PG&E, has filed documents with the state asking for a 5% rate increase for its most energy-efficient customers. The increase would allow PG&E to give price cuts of 2.5 to 5.7% to their largest customers. These are those who use between 131 and 300% of the monthly baseline average.
The document says:
PG&E proposes to increase Tier 1 and Tier 2 rates on all non-CARE residential rate schedules by 5.0 percent and to decrease non-CARE Tier 3, 4, and 5 rates commensurately.CARE refers to a financial assistance program for low-income homes and housing facilities. So this would refer to those customers not in that program. The tiers are based on usage. Tiers 1 and 2 use the least.

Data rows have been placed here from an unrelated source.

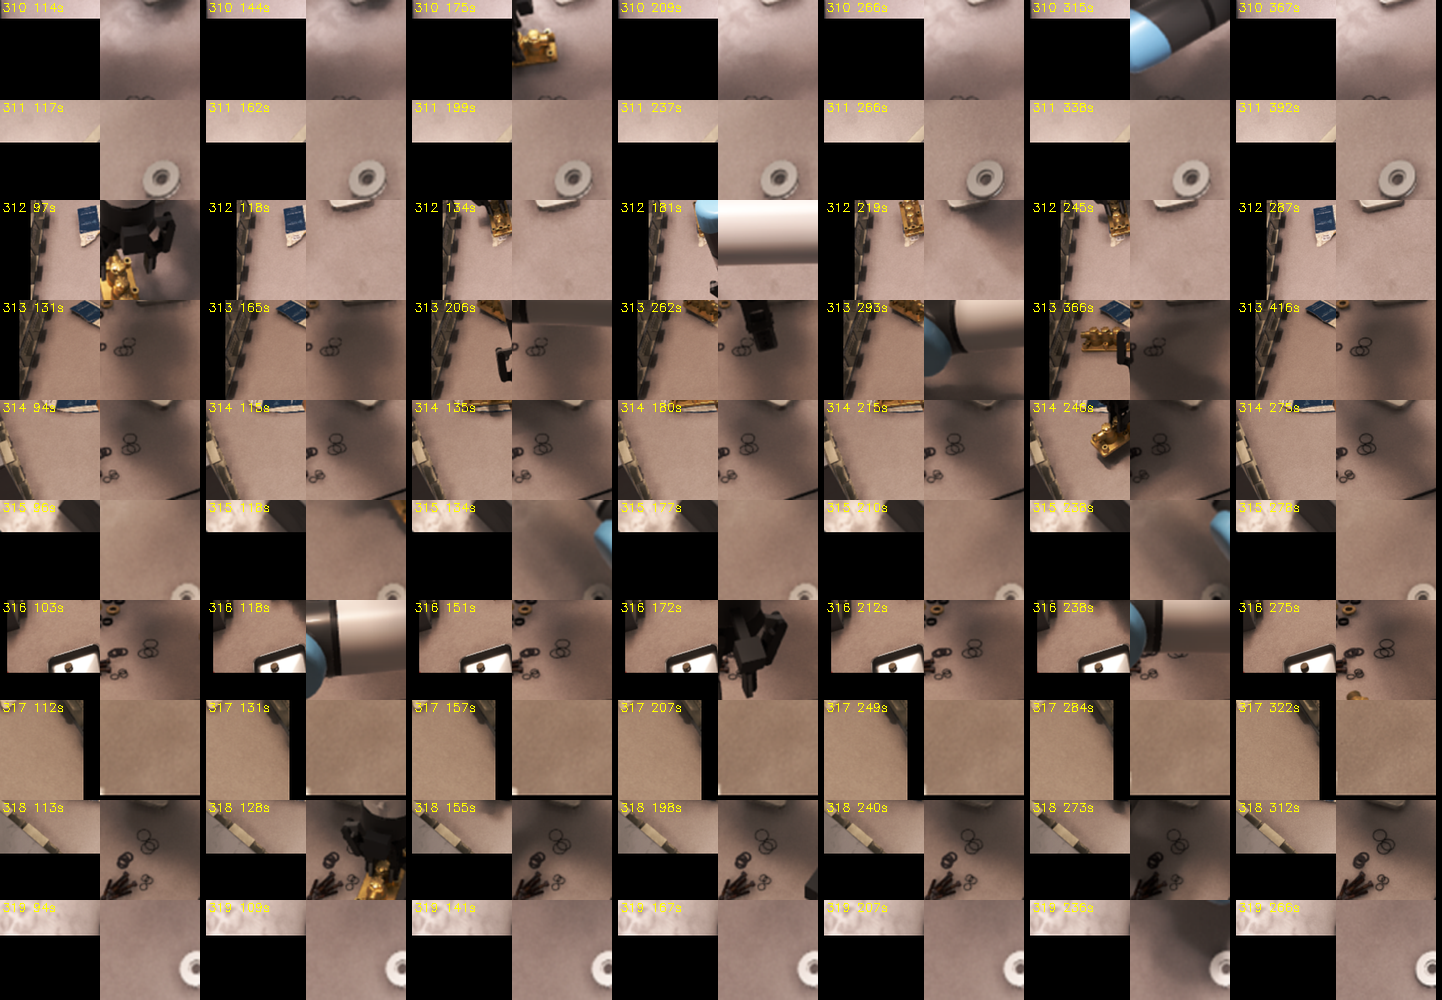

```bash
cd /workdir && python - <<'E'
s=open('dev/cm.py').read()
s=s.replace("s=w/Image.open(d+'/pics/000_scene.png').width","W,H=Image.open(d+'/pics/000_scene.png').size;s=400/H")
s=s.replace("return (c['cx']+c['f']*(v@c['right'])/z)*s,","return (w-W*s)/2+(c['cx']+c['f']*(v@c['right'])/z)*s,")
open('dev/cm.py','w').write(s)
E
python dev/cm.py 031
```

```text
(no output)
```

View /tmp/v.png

They are as follows:
Tier # Description
Tier 1 Up to the Baseline amount
Tier 2 Electricity usage from 101% to 130% of Baseline
Tier 3 Electricity usage from 131% to 200% of Baseline
Tier 4 Electricity usage from 201% to 300% of Baseline
Tier 5 Electricity usage in excess of 300% of Baseline
PG&E saw profits rise 4.6% in the third quarter of this year. This is reminiscent of what happened to East Bay Municipal Utility Customers earlier this year. After a year of drought-induced water rationing, EBMUD said customers were saving too much, and they were losing too much money. So not only did EBMUD remove rationing, they hiked rates.